The CEO of the Southeast Alaska Regional Health Consortium says it’s been a rough couple of years, but the organization’s finances have stabilized.
Charles Clement is only 39 years old, but he told the Sitka Chamber of Commerce this week (1-29-14) that the experience had cost him some gray hairs and about 25 pounds. After taking the top job at SEARCH in early 2012, he had the unpleasant responsibility of reporting a $4-million dollar loss the previous year.interview with media shortly after taking the job, Clement described a rash of problems plaguing SEARCH: issues with vendors, accounts payable, billing systems, and electronic health records. SEARHC has since cut programs, like the Bill Brady Healing Center and its air ambulance service, and restructured its employee benefits.
Clement did not say that every problem was resolved at SEARHC, but he did say that the organization was ready to look outward — and giving a Powerpoint presentation to the Chamber of Commerce was a small step in changing the message.

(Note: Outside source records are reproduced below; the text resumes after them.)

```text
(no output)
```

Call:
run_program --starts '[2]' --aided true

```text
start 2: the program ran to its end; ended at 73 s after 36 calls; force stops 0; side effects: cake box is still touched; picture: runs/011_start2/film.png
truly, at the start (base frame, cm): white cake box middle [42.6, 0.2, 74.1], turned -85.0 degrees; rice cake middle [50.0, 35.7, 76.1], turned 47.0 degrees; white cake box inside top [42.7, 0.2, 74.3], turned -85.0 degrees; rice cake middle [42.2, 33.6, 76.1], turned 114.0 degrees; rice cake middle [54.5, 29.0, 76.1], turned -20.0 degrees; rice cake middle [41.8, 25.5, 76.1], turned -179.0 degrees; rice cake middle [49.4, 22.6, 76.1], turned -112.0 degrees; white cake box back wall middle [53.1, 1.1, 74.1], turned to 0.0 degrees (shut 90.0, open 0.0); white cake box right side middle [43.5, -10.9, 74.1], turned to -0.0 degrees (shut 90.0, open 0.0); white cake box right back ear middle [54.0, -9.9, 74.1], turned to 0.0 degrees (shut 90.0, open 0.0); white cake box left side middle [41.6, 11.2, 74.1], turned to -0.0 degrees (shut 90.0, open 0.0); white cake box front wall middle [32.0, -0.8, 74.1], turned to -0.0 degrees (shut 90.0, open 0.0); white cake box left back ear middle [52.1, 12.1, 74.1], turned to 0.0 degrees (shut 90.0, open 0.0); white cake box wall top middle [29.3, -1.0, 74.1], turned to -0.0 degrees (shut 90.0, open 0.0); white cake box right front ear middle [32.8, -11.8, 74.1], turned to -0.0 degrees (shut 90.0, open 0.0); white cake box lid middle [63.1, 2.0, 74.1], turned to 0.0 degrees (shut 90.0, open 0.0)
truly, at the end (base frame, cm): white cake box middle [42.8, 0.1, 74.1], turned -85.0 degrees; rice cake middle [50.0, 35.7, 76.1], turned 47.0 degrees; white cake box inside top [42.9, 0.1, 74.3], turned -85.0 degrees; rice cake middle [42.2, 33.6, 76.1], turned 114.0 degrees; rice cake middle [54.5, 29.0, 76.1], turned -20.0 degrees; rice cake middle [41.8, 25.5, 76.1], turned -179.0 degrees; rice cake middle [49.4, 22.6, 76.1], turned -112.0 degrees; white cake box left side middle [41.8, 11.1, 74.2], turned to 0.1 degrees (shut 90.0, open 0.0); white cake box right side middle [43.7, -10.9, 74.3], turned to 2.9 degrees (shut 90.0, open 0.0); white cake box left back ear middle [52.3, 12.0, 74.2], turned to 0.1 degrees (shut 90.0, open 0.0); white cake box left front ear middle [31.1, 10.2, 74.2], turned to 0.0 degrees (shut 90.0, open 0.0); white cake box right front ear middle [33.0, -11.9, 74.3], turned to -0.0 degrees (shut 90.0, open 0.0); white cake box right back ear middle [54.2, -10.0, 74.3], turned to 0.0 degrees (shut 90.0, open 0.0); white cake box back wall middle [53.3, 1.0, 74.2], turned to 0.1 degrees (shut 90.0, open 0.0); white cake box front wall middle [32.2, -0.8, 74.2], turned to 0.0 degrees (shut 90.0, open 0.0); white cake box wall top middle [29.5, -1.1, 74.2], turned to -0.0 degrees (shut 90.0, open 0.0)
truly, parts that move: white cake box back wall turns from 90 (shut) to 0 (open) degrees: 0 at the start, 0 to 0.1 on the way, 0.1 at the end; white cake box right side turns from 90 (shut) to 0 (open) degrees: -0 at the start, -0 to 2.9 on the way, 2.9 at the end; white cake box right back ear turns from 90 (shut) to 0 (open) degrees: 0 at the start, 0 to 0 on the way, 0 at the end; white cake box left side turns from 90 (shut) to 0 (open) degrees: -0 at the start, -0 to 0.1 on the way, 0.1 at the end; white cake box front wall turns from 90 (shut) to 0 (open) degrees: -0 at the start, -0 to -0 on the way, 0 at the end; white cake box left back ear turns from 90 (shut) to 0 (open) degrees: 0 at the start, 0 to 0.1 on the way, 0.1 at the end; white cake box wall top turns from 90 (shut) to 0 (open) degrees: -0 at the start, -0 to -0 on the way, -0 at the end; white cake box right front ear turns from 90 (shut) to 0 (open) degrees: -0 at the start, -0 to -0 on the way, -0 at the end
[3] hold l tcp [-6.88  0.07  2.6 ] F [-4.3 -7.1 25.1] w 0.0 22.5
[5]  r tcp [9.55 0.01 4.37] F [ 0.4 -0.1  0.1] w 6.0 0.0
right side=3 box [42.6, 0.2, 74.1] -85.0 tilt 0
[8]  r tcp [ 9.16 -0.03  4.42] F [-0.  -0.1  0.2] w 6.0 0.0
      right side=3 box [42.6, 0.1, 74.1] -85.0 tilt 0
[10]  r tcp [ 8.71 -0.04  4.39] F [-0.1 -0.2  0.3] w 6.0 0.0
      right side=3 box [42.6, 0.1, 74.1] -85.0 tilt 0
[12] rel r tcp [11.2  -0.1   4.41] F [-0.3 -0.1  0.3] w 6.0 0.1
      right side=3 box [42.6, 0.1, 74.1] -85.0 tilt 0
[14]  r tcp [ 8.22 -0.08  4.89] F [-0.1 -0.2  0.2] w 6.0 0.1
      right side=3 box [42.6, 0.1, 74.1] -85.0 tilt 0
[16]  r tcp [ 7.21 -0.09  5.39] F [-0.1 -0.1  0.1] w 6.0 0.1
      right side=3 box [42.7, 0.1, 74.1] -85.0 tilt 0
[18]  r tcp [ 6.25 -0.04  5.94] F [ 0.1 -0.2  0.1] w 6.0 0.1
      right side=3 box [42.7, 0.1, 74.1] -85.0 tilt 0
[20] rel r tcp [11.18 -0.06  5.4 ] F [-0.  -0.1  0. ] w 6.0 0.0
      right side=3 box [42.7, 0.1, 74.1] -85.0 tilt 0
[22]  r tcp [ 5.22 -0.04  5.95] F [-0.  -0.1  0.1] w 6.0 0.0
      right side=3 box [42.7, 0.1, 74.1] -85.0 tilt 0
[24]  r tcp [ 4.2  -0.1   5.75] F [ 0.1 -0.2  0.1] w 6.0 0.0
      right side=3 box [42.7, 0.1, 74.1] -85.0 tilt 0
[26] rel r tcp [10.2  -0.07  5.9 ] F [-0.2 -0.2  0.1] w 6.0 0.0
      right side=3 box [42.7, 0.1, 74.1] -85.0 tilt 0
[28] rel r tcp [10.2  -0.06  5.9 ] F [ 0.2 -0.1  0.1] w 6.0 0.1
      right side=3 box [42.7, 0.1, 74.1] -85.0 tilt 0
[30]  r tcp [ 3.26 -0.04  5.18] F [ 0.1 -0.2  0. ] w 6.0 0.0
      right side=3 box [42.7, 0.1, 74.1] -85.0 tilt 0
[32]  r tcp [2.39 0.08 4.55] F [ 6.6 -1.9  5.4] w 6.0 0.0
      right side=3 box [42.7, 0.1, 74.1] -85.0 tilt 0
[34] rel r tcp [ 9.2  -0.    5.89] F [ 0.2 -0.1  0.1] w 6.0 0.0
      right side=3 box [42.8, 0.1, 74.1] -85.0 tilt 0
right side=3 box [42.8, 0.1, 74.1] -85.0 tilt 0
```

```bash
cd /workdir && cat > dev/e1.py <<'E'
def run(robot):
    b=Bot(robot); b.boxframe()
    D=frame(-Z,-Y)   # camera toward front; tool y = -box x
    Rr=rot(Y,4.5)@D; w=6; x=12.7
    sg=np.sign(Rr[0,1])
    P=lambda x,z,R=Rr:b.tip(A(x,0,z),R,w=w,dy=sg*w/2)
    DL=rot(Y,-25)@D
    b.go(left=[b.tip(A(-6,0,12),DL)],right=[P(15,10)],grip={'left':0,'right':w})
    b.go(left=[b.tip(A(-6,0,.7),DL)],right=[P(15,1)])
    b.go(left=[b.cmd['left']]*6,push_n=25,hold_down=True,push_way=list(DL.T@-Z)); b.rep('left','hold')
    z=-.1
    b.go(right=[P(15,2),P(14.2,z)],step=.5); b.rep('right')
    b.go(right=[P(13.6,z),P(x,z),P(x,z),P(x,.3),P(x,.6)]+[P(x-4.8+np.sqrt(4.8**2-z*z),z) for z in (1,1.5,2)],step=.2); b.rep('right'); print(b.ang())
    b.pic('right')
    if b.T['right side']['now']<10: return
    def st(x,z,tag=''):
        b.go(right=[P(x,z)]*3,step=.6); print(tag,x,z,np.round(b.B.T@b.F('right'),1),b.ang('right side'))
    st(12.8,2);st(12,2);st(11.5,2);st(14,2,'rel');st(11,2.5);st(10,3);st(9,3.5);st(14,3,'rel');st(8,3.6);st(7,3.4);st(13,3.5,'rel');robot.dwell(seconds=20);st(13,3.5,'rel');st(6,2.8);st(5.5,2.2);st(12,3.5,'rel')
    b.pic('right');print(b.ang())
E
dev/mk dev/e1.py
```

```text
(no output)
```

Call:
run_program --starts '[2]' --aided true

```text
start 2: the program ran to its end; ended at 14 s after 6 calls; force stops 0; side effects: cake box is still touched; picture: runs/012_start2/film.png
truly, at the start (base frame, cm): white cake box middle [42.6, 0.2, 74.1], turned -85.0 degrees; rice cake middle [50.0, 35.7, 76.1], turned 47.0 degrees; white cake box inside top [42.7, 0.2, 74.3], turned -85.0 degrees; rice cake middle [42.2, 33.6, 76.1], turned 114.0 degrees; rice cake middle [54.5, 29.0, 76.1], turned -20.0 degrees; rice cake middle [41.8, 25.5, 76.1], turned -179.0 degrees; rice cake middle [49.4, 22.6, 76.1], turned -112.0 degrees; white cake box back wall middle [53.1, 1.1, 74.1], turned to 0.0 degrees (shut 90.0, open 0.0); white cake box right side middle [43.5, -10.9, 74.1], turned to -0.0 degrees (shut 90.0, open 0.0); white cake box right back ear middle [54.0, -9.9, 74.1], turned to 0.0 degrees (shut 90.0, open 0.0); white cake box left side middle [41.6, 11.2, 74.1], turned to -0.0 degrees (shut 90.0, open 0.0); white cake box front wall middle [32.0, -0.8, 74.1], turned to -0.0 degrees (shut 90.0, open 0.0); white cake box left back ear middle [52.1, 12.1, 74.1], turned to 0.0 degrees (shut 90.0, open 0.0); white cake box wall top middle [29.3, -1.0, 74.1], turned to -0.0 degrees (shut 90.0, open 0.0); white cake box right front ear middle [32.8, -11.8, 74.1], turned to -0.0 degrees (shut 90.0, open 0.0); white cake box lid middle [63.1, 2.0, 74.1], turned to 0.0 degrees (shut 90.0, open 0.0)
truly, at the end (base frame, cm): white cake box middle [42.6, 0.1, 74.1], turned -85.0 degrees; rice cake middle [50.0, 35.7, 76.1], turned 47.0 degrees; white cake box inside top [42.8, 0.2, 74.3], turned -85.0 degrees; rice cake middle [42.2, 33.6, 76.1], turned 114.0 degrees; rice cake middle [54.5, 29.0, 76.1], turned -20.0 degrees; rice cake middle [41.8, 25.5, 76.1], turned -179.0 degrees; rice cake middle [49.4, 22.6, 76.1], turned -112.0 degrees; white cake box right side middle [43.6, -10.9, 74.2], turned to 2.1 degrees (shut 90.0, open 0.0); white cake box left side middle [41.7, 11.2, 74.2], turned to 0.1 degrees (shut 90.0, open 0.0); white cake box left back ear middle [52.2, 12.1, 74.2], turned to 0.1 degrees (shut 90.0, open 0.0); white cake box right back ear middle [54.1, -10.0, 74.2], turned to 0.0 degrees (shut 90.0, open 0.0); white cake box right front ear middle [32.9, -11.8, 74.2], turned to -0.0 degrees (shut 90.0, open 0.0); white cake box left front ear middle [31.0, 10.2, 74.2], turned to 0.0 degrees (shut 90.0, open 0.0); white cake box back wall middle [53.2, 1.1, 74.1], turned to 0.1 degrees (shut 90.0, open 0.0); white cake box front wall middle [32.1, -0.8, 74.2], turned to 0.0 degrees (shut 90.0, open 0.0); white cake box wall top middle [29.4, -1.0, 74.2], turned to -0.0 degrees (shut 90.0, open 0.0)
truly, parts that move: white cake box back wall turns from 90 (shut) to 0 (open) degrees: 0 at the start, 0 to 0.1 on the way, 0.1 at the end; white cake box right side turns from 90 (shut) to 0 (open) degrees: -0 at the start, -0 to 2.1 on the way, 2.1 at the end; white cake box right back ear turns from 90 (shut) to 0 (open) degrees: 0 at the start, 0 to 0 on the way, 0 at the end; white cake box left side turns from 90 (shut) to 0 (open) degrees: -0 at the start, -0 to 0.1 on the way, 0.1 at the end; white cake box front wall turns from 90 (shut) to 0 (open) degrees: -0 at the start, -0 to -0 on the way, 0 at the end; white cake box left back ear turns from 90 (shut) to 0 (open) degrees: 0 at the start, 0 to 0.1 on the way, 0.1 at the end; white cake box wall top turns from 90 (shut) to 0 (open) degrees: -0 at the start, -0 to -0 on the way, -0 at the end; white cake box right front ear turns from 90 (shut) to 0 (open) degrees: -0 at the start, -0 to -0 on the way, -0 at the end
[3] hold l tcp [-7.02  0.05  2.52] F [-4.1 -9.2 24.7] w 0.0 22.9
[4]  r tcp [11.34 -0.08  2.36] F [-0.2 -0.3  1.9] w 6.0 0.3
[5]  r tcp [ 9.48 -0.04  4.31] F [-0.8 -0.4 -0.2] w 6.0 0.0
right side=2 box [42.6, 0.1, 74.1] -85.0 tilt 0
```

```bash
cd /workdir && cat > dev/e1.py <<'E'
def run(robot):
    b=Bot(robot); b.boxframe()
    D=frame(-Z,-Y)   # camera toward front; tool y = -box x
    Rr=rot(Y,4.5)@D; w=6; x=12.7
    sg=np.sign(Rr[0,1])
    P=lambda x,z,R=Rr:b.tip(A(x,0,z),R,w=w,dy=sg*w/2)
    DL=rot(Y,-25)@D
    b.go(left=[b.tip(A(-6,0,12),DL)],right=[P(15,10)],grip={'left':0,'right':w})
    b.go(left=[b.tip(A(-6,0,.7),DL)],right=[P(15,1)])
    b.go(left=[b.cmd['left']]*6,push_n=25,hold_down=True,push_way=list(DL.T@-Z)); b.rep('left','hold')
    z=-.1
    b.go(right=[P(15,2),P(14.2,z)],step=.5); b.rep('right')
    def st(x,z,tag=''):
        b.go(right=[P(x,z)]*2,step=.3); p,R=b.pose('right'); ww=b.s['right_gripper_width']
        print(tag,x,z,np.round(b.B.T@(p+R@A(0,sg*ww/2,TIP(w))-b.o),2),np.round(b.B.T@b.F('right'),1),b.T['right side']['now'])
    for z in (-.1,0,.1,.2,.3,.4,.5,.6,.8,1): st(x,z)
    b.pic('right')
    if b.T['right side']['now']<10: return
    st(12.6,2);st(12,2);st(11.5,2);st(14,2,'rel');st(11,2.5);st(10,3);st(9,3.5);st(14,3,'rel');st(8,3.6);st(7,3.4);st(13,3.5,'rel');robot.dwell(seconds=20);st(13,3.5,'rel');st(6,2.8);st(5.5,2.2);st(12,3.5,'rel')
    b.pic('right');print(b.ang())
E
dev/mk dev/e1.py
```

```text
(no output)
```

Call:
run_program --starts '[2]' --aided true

“I think hopefully you see that our participation is trying to step up and look out to the community about how we might be better partners. And I think through things like this — helping me fix my computer, and get all situated — we have the opportunity to exchange ideas, and develop a message that is sort of cross-pollination of ideas. I’m sure you guys are doing it, but by standing up and saying, Chuck you should do it also, then I’m also on message.”
Clement also discussed the duplication of services in communities, like Sitka and Juneau, where SEARHC is not the only health care provider. It’s been a source of tension in the recent past. Clement said that living in our respective “silos” used to be the norm, but he saw collaboration as the future.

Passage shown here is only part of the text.